Monday, 24 February 2014

Hairy History

Yesterday I finally got round to dyeing my hair (from dodgy root ridden blonde to random red!) and then in a crazy mood of hair indulgence I went to the hairdressers for a cut. I've always found Korean stylists a little frightened of western hair, and this trip was no exception. 
"English hair very difficult,' professed the hairdresser as she tried to work out the many knots in my wet hair. 
With a look of doubt she then added, "Home, hair care?...Rinse?" (hair conditioner?). 
Despite her broken English I got the message loud and clear: my hair was a dry, knotty, uncared for mess. In my defense I mainly blame the shampoo girl, who rubbed my head with the towel so vigorously after washing that I thought my head might fall off. 
Not getting very far, the stylist called for back up and before I knew it there was a man on the other side of me, holding up more knots and oh-so-slowly-and-carefully trying to get the brush through my poor humiliated hair, unable to hide the displeasure in his face.

As I sat there wishing I wasn't there, my mind wandered back to the many adventures and insults my hair has endured over the years. 
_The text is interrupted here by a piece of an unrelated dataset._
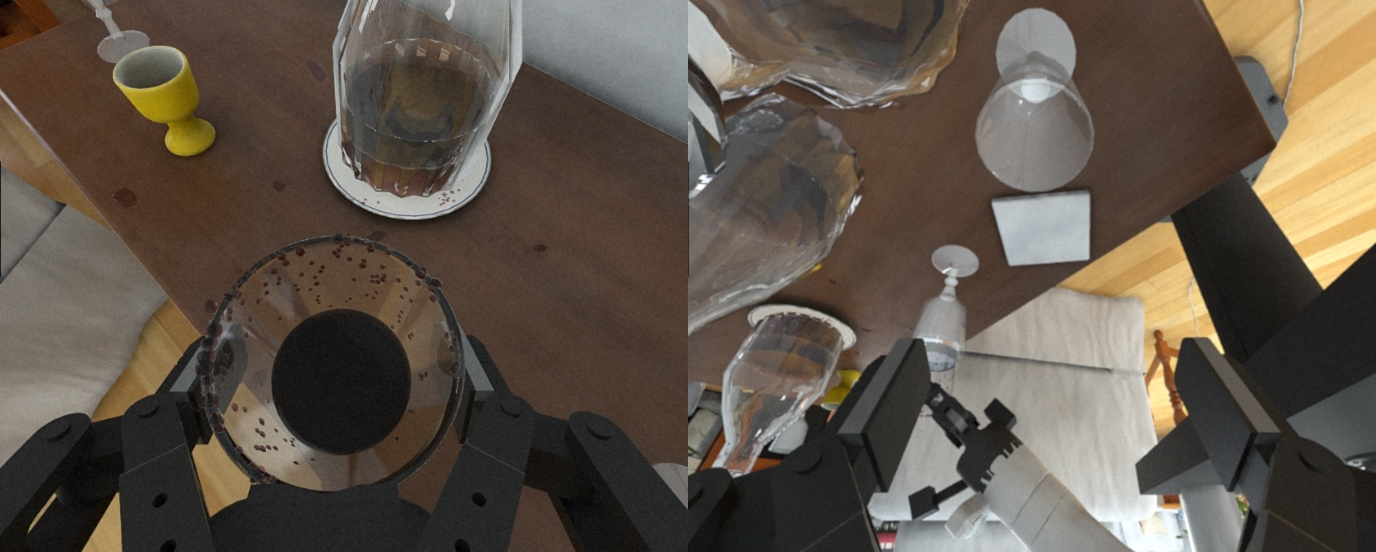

The first time I remember really noticing my hair was when I was about seven and I decided I wanted a bowl cut (where your hair literally looks like someone put a bowl on top of it and cut round the edge). Being a tom boy this appealed to me greatly and I even ended up with some neat little triangle strands in front of my ears, pixie style. I recall being most pleased when I entered the classroom the next day and my teacher said, "Oh look, we've got a new boy."
Skip forward a few years to university, where I decided I liked black dye (regardless of my pale face). On top of this, in an attempt to save money I asked my sister to cut my hair for me, adding in a nice thick fringe. We went out that night and as soon as we sat down a friend of mine proceeded to try and pull my 'wig' off.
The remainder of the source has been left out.